- Comment savez-vous que Chevalet est mort, puisque vous prétendez n’avoir jamais vu de cadavre ?
- J’ai vu plein de gens vivants, j’ai pu comparer.
- Non, (répondez) sans humour, comme ça on gagnera du temps.
Le commissaire Buron (Benoît Poelvoorde) charcute Fugain (Grégoire Ludig), suspecté d’un meurtre au fer à repasser. Le décor respire une honnête médiocrité bureaucratique. Buron est bourru et bougon, Fugain fatigué et affamé. Il est tard et l’interrogatoire s’annonce pénible. Si le spectateur met de côté la première séquence bucolique et musicale, il navigue en terrain connu, un huis clos policier. Ne manque que la pipe à cet émule de Maigret.
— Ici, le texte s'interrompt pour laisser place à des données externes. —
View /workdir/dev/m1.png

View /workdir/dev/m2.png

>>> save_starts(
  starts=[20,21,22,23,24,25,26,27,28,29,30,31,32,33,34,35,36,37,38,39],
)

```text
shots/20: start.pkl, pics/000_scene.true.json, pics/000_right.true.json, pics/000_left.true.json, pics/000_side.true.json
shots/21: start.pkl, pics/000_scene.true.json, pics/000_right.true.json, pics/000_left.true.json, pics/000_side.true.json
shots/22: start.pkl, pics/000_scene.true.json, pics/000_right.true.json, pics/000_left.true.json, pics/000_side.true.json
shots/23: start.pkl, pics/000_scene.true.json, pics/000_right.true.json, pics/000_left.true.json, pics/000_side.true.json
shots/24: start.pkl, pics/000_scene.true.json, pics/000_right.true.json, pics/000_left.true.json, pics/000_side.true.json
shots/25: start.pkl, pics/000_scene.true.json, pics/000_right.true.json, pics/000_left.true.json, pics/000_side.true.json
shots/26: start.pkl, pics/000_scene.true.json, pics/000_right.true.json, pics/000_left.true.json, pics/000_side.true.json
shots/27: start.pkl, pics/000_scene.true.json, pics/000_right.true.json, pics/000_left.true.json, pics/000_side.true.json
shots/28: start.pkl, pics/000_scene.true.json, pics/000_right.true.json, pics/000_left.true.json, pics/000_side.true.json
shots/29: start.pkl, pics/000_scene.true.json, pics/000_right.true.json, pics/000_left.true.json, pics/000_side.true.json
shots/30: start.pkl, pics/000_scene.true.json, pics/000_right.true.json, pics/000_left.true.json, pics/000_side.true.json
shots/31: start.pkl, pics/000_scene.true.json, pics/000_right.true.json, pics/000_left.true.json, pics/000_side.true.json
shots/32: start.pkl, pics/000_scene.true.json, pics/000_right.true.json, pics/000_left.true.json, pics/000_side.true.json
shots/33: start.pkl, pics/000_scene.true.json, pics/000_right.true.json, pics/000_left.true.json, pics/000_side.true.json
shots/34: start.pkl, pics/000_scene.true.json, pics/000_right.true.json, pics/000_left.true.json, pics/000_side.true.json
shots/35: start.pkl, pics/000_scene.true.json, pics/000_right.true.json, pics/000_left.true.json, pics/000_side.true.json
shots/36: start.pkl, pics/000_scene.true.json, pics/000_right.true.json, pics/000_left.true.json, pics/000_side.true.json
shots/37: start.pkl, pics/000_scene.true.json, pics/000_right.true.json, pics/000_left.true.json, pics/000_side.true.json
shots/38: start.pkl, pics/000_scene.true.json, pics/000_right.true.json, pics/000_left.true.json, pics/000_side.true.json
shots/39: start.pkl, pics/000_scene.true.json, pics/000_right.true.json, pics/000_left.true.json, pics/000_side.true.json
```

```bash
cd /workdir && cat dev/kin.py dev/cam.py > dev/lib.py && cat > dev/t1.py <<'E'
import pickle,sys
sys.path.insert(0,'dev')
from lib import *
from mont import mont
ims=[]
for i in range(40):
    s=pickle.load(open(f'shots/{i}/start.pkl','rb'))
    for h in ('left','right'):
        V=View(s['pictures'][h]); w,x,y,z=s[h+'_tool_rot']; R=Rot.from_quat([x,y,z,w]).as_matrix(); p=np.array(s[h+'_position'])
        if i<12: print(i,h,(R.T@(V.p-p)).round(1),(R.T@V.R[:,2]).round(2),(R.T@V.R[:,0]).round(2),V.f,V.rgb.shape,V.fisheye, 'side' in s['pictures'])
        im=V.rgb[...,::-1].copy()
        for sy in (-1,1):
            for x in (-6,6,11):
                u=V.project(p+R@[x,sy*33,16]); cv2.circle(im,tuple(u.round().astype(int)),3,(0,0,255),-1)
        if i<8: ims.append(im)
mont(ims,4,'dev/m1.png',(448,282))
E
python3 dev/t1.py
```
Fugain, vous reconnaissez sept va-et-vient, entre votre appartement et la rue, la nuit dernière, la voisine a compté... Vous dormez peu Fugain. Moi aussi. Nous en étions au troisième des allers-retours. Non commissaire, au quatrième. Je ne... C’est exact, quatrième, continuez, nous progressons. Buron allume une cigarette. De la fumée sourd de son pull, s’échappant d’un trou de sa poitrine. Sournoisement, par la seule magie du verbe, Quentin Dupieux nous embarque pour un long voyage au bout de la nuit, convoquant cynisme et mélancolie, absurdité et fantastique, rêveries éveillées et paradoxes temporels... Tout cela en seulement 73 minutes, du pur bonheur ! J’y retourne. C’est pour ça !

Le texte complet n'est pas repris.